Vissar was incredulous. 'Are you part of a church project?' he asked.
'You mean, is there some kind of NGO involved?' She explained how her family, as members of the regional municipality and part of the farmers' trade union, was linked to the entire Aymara nation, connected through Via Campesina (see box on p.24) to other farmer-researchers around the world. These were not, she emphasized, NGOs.
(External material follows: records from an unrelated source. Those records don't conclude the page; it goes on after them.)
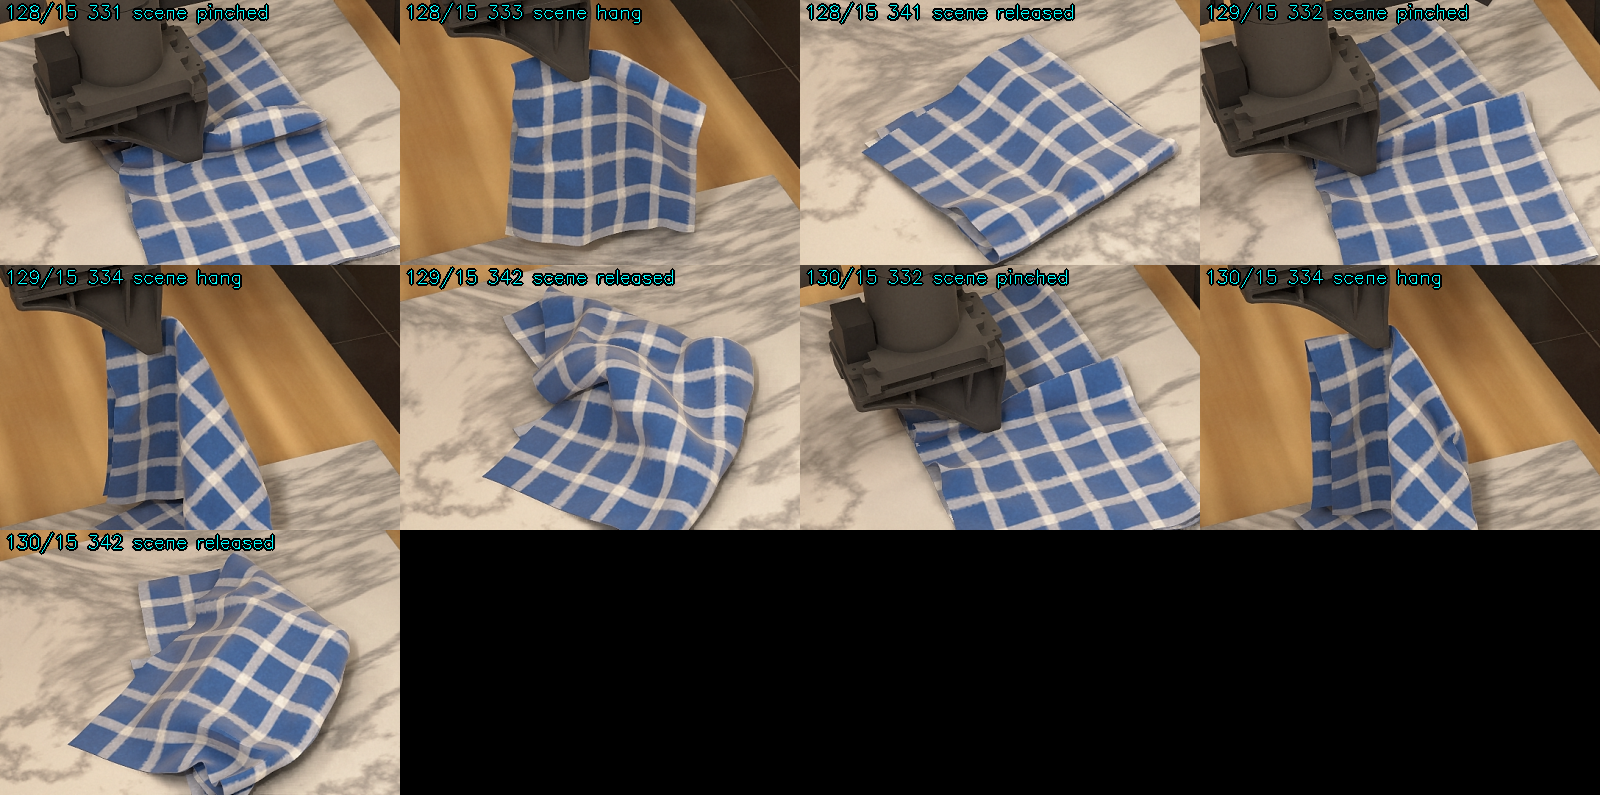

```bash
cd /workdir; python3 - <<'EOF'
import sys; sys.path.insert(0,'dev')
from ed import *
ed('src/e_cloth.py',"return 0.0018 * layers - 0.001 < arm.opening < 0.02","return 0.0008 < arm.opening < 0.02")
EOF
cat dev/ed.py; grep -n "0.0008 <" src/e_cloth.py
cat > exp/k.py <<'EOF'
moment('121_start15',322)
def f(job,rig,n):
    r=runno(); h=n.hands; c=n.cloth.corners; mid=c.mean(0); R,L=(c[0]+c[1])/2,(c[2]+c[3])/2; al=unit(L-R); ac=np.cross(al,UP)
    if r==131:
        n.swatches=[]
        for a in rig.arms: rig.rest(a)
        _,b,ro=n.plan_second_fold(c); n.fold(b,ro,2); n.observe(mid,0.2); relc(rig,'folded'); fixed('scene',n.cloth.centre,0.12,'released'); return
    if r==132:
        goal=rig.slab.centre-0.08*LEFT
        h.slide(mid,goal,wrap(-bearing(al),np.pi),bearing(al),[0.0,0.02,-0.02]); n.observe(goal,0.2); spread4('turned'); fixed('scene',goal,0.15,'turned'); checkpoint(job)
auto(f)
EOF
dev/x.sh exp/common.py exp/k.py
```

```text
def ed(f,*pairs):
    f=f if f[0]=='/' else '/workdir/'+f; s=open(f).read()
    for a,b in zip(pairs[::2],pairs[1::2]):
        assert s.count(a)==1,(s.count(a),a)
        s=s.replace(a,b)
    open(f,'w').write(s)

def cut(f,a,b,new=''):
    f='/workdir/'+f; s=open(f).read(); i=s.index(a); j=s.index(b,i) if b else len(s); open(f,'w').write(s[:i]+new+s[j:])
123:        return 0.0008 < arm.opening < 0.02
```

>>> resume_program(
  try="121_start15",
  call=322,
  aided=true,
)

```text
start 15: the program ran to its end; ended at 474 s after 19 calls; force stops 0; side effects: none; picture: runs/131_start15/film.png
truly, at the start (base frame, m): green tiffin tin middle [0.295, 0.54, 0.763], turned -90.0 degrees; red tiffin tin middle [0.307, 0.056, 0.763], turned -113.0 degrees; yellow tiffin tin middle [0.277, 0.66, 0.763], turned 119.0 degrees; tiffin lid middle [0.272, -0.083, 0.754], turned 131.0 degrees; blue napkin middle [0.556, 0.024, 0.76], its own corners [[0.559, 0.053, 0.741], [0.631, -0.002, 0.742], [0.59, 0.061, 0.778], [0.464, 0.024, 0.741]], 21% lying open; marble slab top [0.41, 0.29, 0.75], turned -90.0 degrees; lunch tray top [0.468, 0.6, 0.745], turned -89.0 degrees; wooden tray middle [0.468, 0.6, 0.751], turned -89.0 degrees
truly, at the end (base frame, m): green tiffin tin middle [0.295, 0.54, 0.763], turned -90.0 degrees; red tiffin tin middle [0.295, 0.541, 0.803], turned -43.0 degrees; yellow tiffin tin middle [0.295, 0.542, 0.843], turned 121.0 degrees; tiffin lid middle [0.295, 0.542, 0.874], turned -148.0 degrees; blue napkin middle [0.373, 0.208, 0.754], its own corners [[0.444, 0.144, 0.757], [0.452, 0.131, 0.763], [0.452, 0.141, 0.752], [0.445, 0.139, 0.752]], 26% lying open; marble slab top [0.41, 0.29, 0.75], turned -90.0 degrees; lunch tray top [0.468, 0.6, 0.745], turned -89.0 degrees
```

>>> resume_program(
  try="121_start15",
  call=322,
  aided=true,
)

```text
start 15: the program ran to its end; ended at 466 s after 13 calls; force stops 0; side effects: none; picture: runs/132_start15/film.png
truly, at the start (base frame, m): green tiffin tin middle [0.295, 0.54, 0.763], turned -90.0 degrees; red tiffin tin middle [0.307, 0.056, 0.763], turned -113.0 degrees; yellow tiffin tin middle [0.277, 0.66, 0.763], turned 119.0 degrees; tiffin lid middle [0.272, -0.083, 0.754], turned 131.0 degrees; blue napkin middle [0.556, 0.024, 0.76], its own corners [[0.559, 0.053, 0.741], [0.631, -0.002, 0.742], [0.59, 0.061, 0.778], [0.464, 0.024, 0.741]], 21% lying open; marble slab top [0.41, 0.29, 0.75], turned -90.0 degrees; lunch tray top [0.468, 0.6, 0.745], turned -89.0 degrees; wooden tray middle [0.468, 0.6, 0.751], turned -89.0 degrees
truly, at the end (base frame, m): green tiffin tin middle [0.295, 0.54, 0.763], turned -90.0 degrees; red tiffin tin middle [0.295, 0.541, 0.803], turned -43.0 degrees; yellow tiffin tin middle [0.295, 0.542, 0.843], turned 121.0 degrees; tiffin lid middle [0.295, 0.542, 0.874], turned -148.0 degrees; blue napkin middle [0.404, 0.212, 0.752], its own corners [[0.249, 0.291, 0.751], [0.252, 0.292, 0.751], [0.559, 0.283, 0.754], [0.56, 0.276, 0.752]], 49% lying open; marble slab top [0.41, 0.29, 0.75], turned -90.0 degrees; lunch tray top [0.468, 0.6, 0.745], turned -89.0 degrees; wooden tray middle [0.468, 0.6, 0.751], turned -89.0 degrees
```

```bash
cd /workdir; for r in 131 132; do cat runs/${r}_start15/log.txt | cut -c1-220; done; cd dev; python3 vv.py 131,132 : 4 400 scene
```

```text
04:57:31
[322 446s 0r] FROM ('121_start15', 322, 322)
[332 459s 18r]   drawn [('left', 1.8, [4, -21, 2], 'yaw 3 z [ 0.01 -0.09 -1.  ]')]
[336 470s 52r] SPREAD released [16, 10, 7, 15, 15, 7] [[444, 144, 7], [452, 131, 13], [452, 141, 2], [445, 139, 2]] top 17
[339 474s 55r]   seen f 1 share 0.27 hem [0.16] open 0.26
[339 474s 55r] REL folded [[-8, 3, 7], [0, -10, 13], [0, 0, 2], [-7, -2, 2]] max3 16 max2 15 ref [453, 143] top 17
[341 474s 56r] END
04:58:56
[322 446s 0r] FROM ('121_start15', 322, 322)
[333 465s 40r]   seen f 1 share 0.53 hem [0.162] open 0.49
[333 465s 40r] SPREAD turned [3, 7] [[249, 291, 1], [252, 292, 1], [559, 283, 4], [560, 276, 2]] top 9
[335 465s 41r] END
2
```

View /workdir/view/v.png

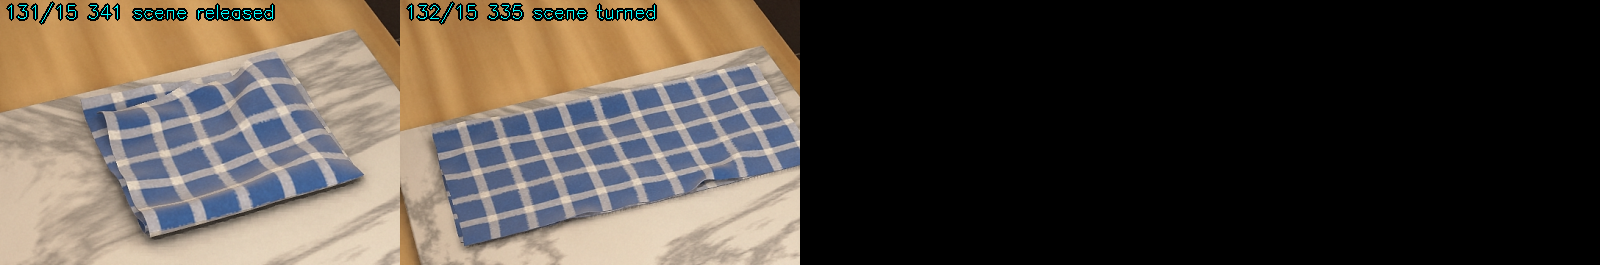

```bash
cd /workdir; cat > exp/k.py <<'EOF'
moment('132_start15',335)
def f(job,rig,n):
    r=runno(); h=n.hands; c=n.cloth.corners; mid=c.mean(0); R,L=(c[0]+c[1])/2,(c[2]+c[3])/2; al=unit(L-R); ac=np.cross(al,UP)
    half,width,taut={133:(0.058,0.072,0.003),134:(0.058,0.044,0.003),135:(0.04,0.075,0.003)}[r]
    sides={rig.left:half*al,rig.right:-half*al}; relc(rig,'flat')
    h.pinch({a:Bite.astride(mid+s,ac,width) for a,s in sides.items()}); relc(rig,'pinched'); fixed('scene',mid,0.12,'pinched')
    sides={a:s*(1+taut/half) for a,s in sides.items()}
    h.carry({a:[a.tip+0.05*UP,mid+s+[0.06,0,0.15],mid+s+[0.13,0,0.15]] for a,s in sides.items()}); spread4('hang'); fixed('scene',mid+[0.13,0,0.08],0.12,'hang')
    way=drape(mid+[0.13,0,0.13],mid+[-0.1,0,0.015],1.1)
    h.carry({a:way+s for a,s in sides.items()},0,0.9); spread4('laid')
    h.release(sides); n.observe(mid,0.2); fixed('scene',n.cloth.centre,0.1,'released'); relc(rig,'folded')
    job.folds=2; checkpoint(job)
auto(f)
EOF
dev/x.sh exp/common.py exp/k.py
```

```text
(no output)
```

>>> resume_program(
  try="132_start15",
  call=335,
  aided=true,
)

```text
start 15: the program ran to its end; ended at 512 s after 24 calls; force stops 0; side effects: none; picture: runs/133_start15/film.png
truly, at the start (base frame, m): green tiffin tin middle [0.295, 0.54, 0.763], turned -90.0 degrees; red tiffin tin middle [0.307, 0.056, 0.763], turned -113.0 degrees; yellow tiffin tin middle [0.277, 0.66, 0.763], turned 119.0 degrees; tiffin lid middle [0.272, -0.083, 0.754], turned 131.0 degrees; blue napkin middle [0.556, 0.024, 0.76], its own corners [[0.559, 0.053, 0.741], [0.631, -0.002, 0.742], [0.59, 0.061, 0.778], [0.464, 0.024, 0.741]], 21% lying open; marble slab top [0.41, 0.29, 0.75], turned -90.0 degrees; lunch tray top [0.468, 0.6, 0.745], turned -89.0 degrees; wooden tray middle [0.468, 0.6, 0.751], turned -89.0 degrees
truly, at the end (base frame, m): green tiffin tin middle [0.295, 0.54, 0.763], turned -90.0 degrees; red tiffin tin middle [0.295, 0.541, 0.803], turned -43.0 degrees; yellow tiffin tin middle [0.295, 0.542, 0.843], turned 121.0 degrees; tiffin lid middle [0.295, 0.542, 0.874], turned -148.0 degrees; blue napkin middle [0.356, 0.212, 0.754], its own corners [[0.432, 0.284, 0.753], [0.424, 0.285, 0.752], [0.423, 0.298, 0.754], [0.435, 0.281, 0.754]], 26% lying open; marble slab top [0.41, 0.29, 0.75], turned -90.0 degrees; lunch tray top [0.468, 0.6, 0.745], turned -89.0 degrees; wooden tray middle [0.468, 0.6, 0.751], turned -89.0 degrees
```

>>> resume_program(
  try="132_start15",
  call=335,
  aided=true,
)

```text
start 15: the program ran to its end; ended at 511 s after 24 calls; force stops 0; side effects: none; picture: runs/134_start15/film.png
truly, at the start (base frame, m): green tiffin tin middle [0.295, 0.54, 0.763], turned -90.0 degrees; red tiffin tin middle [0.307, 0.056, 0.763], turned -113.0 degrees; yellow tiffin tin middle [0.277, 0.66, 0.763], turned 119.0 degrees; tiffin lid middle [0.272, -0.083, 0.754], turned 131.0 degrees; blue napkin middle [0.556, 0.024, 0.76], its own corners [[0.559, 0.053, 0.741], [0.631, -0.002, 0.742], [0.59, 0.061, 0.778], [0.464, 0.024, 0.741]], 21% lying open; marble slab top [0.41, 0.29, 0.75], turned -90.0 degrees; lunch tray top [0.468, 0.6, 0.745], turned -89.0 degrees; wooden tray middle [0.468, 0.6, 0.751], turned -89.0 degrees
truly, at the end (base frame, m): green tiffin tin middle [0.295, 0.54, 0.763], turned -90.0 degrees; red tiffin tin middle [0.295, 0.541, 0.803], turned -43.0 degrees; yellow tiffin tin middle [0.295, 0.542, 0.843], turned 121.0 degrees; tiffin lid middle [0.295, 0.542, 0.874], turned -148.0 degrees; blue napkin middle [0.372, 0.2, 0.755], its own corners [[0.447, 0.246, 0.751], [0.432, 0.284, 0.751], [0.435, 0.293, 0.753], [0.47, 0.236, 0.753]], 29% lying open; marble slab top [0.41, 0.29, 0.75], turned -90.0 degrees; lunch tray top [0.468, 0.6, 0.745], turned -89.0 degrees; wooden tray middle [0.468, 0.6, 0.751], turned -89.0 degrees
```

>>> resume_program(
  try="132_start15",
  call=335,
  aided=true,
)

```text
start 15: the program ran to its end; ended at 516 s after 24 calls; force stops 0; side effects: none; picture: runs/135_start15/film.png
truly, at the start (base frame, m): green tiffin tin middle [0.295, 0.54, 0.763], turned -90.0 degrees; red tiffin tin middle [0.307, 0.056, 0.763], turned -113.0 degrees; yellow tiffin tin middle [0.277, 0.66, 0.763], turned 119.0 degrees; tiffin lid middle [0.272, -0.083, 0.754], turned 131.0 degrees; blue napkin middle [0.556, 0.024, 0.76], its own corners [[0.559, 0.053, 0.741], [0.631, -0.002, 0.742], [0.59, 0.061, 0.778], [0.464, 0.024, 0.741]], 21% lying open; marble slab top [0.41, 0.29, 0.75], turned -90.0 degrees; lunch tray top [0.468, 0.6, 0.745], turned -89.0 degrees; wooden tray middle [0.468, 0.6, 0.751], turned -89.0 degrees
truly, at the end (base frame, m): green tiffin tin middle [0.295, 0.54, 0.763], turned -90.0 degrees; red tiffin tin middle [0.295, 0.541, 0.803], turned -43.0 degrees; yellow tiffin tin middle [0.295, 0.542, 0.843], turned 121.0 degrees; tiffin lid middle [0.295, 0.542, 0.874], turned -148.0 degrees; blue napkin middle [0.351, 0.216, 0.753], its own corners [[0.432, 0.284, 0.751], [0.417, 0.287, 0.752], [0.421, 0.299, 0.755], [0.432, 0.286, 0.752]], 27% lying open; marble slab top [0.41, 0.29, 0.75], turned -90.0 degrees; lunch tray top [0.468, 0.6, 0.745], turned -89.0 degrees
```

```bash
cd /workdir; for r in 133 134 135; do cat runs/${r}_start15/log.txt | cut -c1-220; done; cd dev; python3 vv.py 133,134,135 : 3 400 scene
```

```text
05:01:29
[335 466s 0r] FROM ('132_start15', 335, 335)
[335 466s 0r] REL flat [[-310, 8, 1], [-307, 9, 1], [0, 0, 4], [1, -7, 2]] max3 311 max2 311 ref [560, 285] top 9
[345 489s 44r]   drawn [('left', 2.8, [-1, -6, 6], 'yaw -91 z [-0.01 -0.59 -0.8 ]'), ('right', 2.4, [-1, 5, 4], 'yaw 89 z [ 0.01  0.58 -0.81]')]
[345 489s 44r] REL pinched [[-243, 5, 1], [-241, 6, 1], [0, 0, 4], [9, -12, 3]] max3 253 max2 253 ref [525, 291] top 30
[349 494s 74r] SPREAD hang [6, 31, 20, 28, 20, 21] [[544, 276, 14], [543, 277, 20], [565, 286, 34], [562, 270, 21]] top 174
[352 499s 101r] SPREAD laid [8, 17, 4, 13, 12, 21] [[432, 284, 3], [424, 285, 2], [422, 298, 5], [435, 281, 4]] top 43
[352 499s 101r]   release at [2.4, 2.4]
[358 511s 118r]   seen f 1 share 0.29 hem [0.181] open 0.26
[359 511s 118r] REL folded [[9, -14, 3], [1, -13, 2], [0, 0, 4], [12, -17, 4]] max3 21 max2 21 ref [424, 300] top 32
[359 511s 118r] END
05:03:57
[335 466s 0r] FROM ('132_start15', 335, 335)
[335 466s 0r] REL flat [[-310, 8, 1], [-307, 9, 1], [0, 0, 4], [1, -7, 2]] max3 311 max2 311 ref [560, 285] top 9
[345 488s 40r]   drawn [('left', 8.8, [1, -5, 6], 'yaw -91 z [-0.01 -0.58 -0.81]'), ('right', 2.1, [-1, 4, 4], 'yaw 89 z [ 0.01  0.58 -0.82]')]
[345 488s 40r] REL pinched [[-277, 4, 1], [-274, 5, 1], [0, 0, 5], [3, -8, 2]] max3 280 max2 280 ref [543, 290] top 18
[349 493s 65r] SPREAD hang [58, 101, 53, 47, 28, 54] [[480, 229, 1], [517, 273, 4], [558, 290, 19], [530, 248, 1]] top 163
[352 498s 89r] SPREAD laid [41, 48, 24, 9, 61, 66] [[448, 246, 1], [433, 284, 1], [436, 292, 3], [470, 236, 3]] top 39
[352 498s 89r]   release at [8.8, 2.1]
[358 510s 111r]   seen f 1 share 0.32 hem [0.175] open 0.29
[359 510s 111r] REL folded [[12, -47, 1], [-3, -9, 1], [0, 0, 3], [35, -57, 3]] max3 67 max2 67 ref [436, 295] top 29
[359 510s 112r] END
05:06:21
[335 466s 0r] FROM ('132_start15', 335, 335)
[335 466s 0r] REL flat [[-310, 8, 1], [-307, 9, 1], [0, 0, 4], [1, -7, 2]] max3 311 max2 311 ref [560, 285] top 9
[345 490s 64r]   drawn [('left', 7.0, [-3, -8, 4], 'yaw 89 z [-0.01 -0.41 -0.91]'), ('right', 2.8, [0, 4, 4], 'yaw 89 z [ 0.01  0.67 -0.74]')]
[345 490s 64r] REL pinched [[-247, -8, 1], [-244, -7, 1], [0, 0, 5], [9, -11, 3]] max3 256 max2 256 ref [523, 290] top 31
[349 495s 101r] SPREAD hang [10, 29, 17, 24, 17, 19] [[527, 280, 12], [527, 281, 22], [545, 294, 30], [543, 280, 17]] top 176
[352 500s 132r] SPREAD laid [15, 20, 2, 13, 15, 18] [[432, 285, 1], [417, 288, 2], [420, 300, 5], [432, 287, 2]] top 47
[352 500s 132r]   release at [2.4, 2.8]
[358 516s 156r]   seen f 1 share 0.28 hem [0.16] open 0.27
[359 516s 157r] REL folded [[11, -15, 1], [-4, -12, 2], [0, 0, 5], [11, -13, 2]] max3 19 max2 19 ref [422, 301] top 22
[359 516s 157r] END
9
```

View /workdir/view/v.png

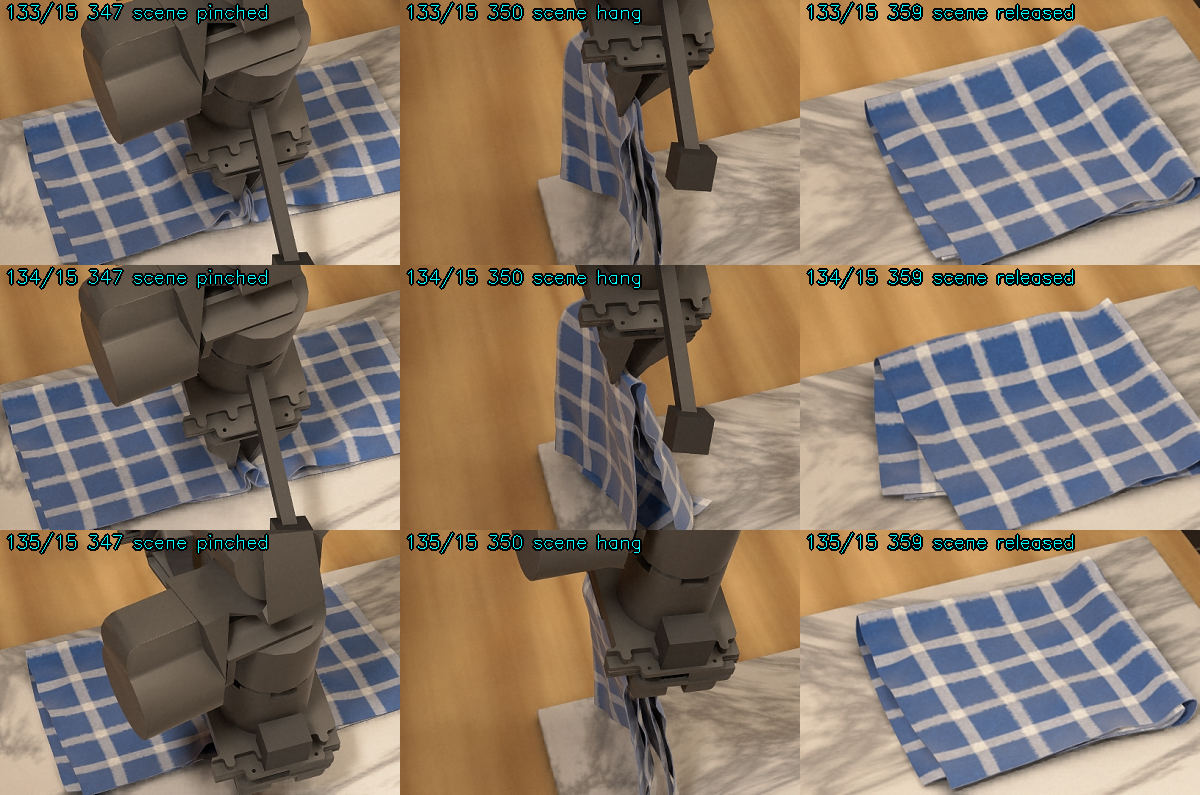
She answered his persistent questions. Yes, most of the quinoa breeders were women, but that was not true of all crops. No, they did not go through government-sponsored research trials because these were hostage to the transnational companies that only wanted quinoa for the upscale breakfast-cereal market in Germany or Japan--the companies generally dictated regulations to governments. Yes, that meant the farmers did sidestep phytosanitary controls, not because they wanted to but because the risks of disease were fewer than the likelihood of contamination by genetically modified organisms that came with the global corporate marketplace. (Ten years ago some of these organisms had shown up on the Altiplano and it had taken her committee the better part of a decade to eradicate the contamination.) Yes, that did mean Wal-Mart would probably never buy from them. But no, their goal was not to sell to Wal-Mart but to feed their families, barter with their neighbours and trade with the towns around them.